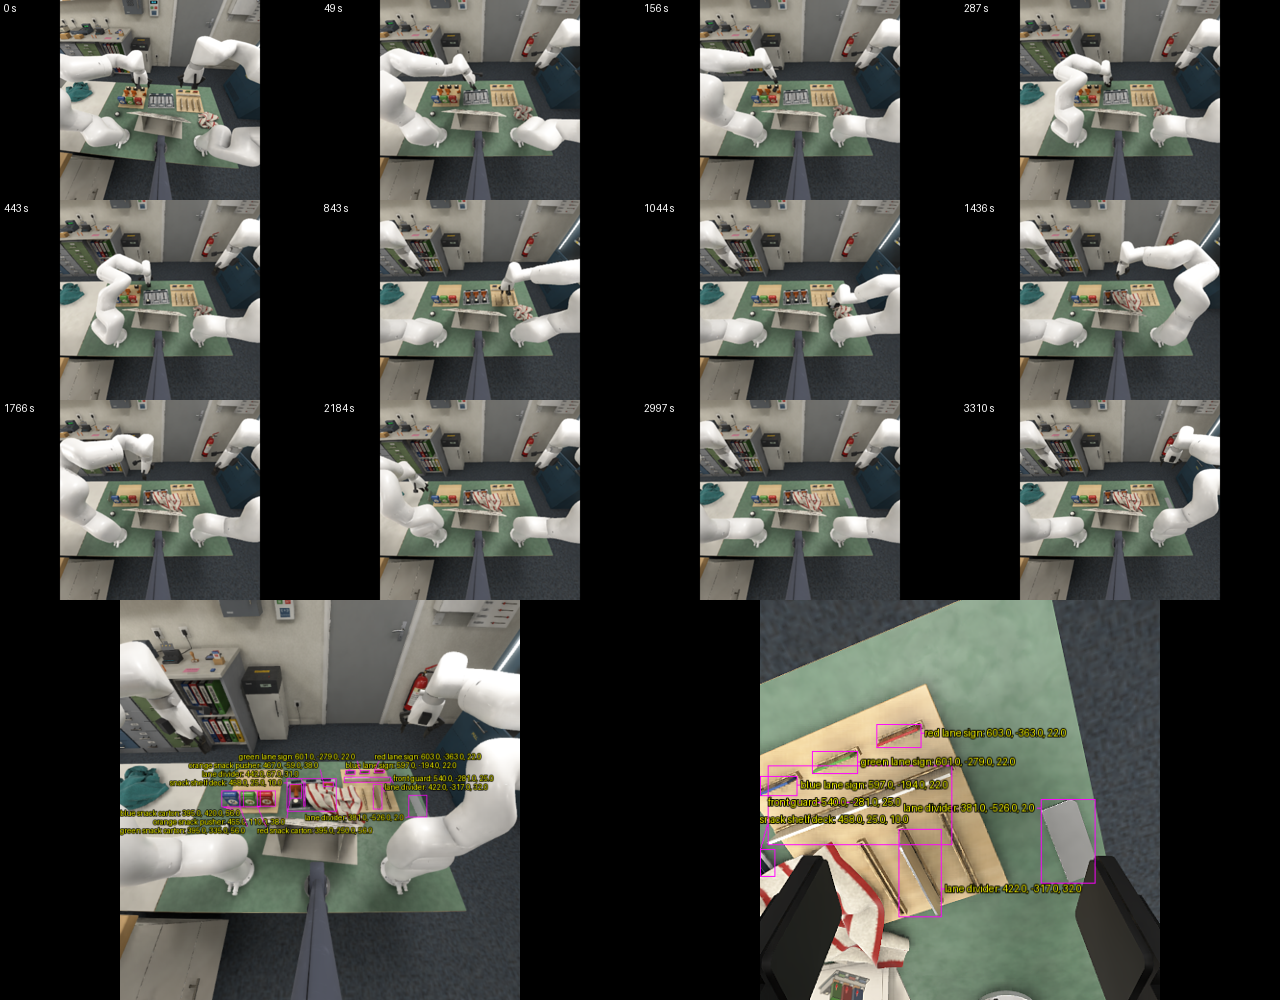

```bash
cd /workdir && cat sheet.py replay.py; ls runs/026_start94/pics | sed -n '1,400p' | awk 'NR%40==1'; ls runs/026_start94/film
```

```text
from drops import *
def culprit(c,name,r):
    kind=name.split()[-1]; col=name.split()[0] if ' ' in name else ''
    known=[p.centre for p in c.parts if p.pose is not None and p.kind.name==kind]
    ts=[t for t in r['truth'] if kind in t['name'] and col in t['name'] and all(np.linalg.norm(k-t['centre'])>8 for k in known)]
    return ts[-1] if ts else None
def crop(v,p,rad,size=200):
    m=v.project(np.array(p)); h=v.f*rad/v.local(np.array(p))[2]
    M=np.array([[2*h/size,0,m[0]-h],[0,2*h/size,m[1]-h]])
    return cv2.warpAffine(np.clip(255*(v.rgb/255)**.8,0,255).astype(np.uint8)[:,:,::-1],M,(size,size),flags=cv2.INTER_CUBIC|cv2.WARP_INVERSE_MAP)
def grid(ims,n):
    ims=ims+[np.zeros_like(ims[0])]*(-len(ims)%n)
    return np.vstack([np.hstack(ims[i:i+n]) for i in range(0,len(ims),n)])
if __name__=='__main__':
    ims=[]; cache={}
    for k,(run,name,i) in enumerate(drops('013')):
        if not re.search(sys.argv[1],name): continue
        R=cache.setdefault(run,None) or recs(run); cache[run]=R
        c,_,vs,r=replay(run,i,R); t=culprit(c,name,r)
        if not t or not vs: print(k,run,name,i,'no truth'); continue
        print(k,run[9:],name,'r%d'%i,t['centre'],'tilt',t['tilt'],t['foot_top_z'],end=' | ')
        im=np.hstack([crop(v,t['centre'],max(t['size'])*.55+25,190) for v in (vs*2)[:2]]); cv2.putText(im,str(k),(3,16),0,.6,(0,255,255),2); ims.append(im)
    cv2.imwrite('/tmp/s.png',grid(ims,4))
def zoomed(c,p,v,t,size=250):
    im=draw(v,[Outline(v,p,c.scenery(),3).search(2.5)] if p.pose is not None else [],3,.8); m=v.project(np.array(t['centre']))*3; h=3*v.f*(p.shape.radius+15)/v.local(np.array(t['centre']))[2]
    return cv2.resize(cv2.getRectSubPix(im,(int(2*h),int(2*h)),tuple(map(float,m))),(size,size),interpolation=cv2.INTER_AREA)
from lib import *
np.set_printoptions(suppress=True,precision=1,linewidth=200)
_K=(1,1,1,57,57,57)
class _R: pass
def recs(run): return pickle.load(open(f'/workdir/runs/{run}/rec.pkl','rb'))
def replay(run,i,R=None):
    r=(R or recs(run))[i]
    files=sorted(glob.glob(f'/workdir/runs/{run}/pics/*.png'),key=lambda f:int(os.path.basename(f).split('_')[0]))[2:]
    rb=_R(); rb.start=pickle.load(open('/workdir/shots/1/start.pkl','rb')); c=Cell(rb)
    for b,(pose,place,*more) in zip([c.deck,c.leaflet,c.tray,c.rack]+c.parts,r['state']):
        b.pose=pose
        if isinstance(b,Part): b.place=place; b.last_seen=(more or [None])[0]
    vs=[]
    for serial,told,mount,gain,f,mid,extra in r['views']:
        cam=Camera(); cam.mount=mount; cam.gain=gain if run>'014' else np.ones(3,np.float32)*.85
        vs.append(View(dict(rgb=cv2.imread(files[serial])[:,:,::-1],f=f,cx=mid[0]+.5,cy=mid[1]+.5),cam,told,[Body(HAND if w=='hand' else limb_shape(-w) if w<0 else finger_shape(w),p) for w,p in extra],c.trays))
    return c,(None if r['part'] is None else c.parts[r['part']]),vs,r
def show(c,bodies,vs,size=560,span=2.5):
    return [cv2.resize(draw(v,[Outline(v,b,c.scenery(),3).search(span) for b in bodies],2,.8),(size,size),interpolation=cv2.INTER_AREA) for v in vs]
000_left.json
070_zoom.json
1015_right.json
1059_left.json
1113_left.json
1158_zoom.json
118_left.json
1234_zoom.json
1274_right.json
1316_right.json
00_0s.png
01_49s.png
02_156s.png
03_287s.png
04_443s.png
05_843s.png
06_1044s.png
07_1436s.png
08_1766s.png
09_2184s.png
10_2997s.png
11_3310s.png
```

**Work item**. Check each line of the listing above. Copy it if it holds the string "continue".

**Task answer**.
        if not re.search(sys.argv[1],name): continue
        if not t or not vs: print(k,run,name,i,'no truth'); continue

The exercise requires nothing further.